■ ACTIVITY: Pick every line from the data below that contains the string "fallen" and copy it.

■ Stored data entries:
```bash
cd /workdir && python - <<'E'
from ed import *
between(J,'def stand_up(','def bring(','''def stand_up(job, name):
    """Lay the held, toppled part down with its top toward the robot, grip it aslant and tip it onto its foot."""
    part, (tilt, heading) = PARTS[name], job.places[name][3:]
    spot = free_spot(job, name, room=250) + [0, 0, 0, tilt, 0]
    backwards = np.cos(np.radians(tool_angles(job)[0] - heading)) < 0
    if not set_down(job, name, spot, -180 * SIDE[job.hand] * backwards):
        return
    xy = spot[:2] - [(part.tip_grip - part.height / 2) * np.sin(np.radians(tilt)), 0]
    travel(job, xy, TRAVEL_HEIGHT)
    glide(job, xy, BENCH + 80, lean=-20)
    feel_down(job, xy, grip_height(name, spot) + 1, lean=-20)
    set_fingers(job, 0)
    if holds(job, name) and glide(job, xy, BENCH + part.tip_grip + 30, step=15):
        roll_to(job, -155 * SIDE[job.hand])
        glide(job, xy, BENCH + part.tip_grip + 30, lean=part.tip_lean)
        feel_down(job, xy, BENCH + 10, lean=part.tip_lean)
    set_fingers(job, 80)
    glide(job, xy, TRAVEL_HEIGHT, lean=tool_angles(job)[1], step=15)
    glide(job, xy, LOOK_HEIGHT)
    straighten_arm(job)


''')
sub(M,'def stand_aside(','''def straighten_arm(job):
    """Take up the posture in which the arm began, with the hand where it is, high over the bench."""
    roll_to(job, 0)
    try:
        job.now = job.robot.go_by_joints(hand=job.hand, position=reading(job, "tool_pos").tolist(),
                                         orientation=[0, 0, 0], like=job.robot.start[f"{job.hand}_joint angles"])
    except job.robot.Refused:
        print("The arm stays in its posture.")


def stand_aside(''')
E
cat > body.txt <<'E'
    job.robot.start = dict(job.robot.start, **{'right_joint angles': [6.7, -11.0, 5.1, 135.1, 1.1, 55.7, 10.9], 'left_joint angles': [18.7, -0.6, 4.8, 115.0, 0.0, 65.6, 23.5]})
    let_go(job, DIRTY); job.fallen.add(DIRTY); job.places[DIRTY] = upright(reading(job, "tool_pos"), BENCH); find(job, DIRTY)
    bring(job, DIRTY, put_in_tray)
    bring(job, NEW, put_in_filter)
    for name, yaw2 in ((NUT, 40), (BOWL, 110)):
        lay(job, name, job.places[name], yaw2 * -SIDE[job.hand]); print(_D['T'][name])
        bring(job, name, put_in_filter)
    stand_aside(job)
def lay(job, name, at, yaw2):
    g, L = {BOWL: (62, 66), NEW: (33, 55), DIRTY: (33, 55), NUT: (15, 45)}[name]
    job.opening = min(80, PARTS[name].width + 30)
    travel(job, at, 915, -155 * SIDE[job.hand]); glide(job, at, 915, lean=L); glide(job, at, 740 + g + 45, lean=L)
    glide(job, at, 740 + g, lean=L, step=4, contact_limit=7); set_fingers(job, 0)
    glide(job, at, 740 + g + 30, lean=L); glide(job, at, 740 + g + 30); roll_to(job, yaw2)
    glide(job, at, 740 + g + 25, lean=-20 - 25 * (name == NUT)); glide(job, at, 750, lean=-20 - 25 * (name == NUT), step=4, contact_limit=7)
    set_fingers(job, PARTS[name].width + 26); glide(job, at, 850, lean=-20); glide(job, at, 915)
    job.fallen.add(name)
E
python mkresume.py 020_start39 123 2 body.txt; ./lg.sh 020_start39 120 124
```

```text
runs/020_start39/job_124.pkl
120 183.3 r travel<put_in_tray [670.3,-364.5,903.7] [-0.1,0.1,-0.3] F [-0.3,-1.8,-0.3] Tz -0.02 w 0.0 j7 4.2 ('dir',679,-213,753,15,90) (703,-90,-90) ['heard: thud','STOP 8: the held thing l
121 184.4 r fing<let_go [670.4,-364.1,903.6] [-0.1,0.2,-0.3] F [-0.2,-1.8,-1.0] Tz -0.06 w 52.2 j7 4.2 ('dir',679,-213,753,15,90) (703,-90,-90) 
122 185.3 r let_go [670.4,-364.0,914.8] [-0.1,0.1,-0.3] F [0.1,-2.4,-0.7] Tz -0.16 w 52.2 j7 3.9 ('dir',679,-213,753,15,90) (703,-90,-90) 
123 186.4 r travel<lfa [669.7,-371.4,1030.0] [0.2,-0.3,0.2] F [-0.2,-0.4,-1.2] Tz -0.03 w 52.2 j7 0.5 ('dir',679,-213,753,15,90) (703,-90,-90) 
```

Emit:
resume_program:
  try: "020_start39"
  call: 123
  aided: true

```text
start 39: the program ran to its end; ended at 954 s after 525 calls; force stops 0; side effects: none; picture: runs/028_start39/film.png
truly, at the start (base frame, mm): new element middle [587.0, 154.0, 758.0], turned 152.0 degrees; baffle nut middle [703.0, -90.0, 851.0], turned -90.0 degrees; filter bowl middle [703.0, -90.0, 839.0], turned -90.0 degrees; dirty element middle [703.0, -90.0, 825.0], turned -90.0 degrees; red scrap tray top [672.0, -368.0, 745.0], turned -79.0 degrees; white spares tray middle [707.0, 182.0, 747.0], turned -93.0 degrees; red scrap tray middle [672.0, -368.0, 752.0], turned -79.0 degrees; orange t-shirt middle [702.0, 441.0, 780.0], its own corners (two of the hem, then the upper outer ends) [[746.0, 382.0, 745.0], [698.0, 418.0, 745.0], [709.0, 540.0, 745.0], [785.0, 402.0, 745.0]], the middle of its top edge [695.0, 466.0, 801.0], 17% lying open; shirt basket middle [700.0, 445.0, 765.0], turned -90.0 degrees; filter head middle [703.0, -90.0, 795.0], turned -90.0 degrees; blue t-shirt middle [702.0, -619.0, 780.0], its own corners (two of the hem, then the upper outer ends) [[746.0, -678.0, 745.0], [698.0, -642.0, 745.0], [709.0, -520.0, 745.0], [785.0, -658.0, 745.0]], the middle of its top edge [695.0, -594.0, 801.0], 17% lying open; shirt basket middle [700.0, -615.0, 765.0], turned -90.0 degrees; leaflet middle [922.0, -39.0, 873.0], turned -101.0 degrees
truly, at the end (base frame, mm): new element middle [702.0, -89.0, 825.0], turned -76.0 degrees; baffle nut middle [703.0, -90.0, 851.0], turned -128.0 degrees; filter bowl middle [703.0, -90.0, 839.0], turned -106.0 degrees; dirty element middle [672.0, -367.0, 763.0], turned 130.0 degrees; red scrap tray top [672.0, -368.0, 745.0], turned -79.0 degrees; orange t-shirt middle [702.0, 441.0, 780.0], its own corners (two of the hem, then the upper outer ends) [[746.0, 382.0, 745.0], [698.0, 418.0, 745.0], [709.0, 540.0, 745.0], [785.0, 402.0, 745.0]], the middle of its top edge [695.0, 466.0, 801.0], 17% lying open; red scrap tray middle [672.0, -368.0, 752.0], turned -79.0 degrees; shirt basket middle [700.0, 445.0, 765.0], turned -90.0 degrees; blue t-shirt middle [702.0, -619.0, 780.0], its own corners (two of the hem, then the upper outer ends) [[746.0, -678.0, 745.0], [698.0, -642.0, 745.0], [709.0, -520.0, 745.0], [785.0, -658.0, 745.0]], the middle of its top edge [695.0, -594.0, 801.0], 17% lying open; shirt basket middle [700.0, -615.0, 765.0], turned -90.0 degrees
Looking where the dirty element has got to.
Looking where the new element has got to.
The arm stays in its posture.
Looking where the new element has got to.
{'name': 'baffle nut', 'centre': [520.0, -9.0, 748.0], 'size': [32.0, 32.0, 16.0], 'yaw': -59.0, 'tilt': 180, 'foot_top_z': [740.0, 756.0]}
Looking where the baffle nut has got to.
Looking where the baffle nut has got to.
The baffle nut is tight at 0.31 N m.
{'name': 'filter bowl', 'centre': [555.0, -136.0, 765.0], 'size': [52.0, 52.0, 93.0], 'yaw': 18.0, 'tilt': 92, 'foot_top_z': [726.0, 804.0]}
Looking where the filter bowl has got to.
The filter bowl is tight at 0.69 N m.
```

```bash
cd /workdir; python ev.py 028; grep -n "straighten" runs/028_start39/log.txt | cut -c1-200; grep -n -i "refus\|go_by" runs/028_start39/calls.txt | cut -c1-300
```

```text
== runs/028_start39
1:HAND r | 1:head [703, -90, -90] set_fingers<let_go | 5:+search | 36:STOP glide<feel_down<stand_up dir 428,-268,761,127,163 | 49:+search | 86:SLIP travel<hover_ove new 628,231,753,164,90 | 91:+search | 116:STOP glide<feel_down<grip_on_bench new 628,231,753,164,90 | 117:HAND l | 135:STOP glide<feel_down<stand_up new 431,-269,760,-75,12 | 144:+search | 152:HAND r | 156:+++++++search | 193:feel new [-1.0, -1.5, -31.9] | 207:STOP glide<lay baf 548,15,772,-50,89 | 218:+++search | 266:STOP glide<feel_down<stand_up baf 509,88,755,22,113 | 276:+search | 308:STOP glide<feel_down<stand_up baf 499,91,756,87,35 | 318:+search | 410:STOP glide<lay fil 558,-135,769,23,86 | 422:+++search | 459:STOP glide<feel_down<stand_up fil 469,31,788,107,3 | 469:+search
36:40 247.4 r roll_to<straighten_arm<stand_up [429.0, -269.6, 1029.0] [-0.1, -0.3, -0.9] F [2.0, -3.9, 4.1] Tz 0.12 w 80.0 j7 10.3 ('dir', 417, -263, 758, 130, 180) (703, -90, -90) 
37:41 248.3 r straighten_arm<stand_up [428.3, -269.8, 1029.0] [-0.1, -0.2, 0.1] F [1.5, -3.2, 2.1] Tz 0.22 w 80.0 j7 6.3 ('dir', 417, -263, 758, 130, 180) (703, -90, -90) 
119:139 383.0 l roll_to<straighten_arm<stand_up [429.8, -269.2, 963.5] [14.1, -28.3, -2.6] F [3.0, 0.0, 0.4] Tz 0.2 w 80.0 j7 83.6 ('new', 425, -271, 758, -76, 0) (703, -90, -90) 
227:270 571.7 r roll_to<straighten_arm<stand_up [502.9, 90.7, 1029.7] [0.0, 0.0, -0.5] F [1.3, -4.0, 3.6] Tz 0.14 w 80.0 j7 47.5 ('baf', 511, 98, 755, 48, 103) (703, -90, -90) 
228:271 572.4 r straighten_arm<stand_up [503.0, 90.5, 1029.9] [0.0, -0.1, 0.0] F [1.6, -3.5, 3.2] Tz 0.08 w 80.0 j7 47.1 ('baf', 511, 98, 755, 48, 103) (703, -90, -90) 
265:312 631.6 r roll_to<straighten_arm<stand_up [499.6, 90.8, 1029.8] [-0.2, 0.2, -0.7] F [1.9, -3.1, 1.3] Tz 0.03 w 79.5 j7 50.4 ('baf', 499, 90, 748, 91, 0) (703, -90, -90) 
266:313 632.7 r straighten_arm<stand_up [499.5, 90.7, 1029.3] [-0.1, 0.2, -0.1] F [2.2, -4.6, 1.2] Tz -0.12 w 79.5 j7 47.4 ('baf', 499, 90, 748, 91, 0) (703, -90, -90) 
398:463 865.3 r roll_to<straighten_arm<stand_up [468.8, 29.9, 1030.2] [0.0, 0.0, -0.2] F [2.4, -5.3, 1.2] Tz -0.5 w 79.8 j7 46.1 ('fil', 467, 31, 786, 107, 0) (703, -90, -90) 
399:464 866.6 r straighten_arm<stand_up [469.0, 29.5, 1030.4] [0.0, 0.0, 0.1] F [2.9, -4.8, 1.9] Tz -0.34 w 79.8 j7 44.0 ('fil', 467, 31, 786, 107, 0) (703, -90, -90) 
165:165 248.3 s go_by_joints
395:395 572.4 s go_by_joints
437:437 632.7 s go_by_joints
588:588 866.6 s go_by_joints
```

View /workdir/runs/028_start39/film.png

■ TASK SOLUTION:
    let_go(job, DIRTY); job.fallen.add(DIRTY); job.places[DIRTY] = upright(reading(job, "tool_pos"), BENCH); find(job, DIRTY)
    job.fallen.add(name)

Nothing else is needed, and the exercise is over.